Being a western female rope top in Osaka Japan.
緊縛師 (Kinbaku-Shi): 緊縛 (Kinbaku) meaning “bind tightly” and 師 (Shi) meaning “teacher; master;”. Generally defined as “Japanese Bondage Master”.
(Orginaly posted on Vice: http://www.vice.com/en_ca/read/photos-of-the-australian-woman-trying-to-make-it-in-japans-rope-bondage-scene)
I first met Milla Reika in Osaka, Japan, 2009. New to the country, she overheard me bragging to my friends about a Japanese rope bondage show that I had been invited to. Upon hearing the word “shibari”, this Australian skater girl almost begged me to take her with me. I did.
Seven years later, as we [catch up for a drink at a local cafe], I find myself staring at the self-assured woman with a cigarette in one hand and a coffee in the other, marveling at what Milla Reika has become.
It’s been a long road to self-actualization for Milla Reika, and the road has had a few kinks in its path. Reeling from the intense exhilaration of that first shibari show, Milla threw herself into learning the art with the sort enthusiasm that only comes with youth. She spent hours studying the knots, ties and history of shibari, and we even tried our hands at photographing the art, but things only really took off when she walked through the doors of renowned S&M club Matrix After talking with the Mama-San about her interests, she was offered a job right there and then Too busy to teach Milla herself, the Mama-San recommended her to other rope masters in Osaka. Only a few months later, with coaxing from her mentors, she began performing locally around the city.

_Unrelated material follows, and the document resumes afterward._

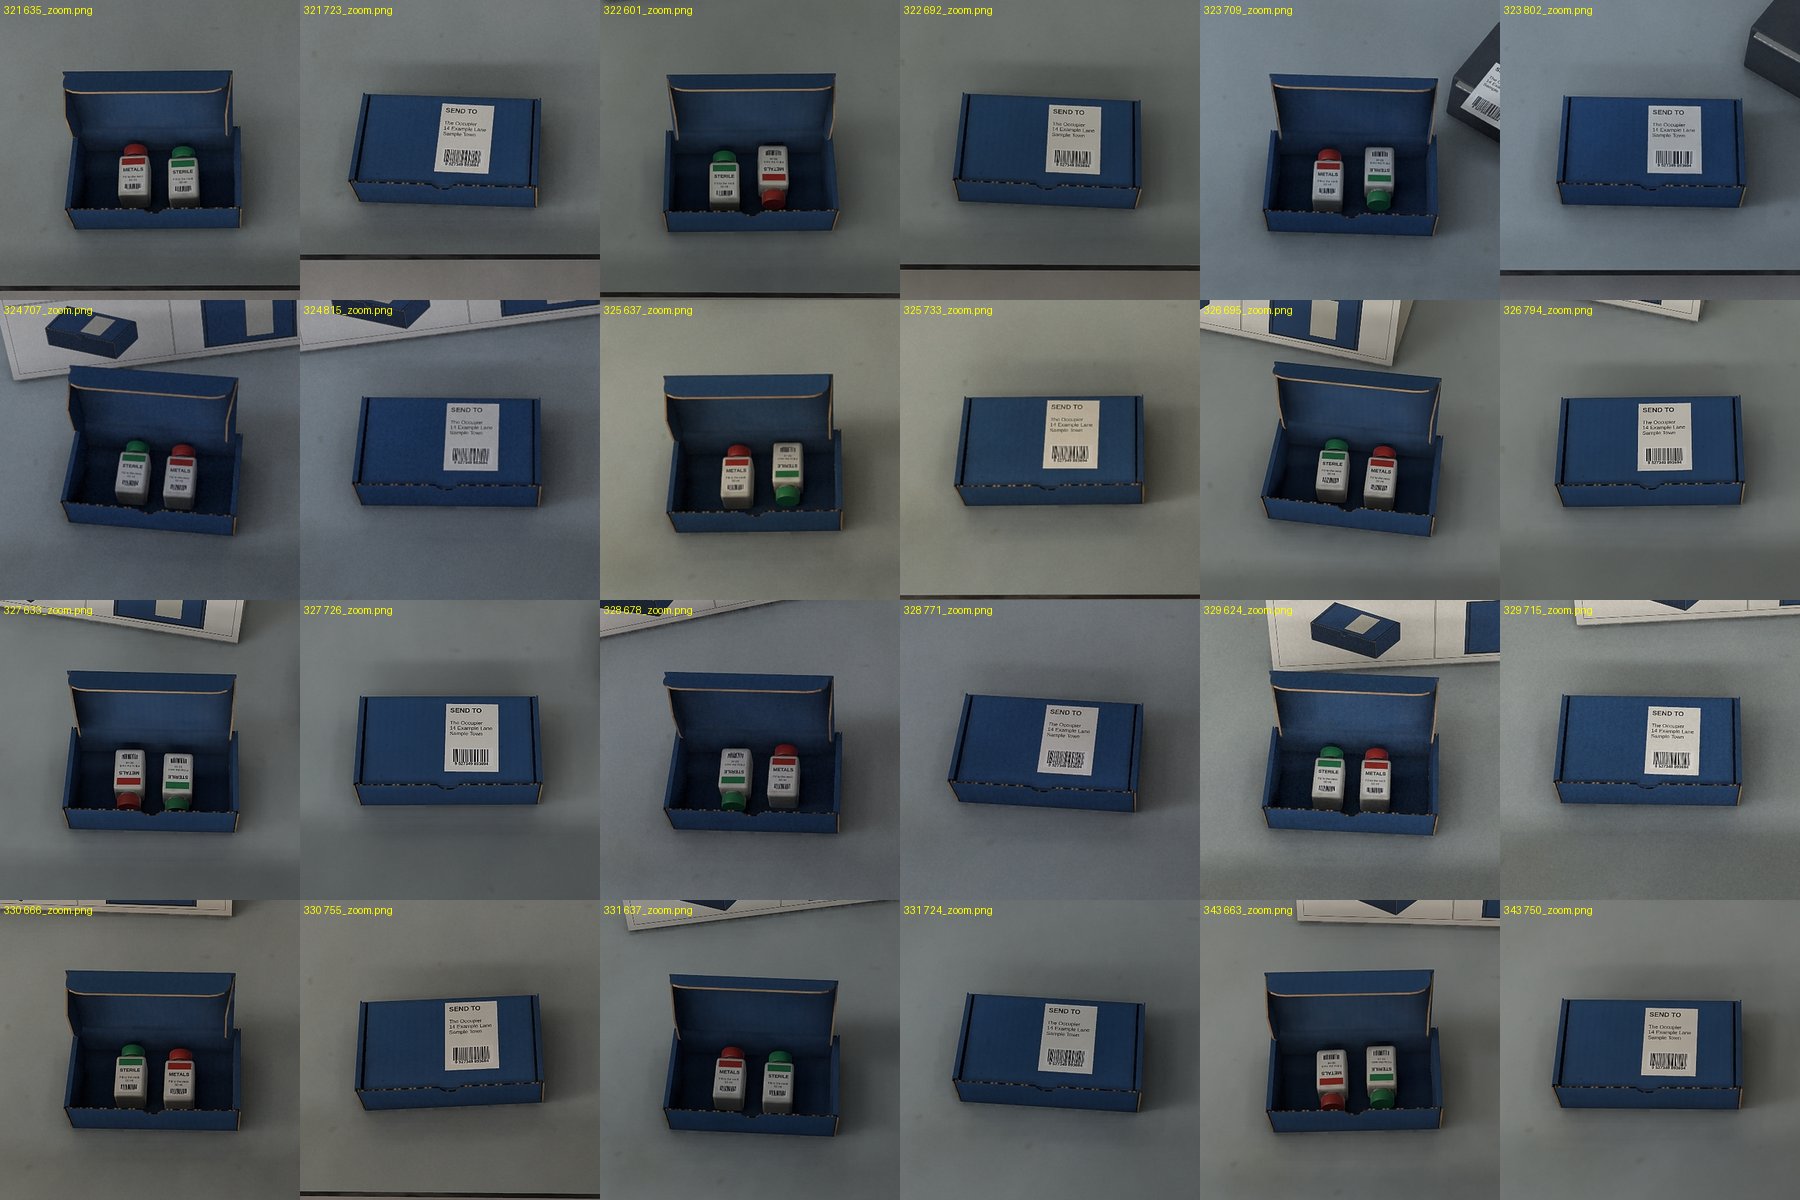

A year later, Club Matrix had closed it doors. The Mama-San would not reopen the club, no matter how much Milla argued for it—but instead, to Milla’s surprise, the Mama-San turned the keys over to the younger woman and told her to take over. Milla gladly accepted.
The male-dominated scene was jolted by the arrival of this young Australian girl not only topping, but running her own club. Her presence generated equal amounts of interest and reservation, and as well as navigating the shibari scene and learning Japanese business protocol, Milla had to earn the respect of the community. It wasn’t easy.
Milla quickly begun to receive attention for her performances, even from respected Riggers. Her performance skills, however, didn’t help the business of running a club. With limited industry experience, no networks and no history in the scene, Milla struggled to keep the Matrix afloat, and in 2015 the club closed its door for the second, and final, time. The rise of Milla Reika, though, shows no signs of stopping.
Milla and I meet at a cafe in Amemura (American Village, Osaka). She has just returned from a 6-month trip back to Australia, to reset and regroup, and today, she looks as commanding as she ever has. Detailing an exhausting schedule of photoshoots, performances and guest appearance, Milla looks anything but tired.
“What I am aiming for is to broaden my horizons here in Japan by connecting with people from more varied genres and collaborate with them in performances at more non-SM related events”
Over the next week, I am given the rare opportunity to tag along with Milla as she reintegrates herself back into the Osaka rope bondage scene, my trusty camera in hand. And, like everything about Milla Reika, the first Western female Rigger to rise to the top of the Osaka bondage community, it was eye-opening.
Not all rope is created equal. Jute is the most popular rope in Japan for Shibari. A rope artist considers their rope to be an extension of themselves. They take a great deal of care in selecting It. For Milla, she bought this bundle in bulk so that she can cut and treat it herself.
After cutting and stretching the rope Milla uses an open flame to burn off all the frayed bits for a clean and smooth length.
Milla finishes treating her rope by by working in a little bit of horse oil for the desired feel and texture.
The streets of Shinsaibashi Osaka are layered with a rich selection of bars and restaurants. Milla and her model 此羽（Konoha） double check the address of the event space that they will be performing in.
The connection between bottom (the person being tied) and top (the person doing the dying) is paramount. Without that emotional connection a performance would feel cold and mechanical. Shibari very much is like a dance between top and bottom.
A combination of pain, pleasure and sensory deprivation
Mila untying her 此羽（Konoha） after after a performance
Twice a week Milla runs a rope salon where people can come to socialize, watch performances, learn and practice. Here Milla is demonstrating a variation of a box time for one of her patrons.
Close up on a of a Takate-Kote tie often this term is shortened in the west to simply TK.
Detail of a carabiner which are often used in suspensions where you suspend part or all of the model above the ground.
Milla closely inspecting her model and her rope during a performance at a local club in Umeda Osaka.
The final act of Milla’s performance this evening is a “nyotaimori” (often translated as “female body arrangement”—is the practice of eating sushi off a woman’s naked body)
In this case she used little desserts instead of sushi and offered them to the crowd.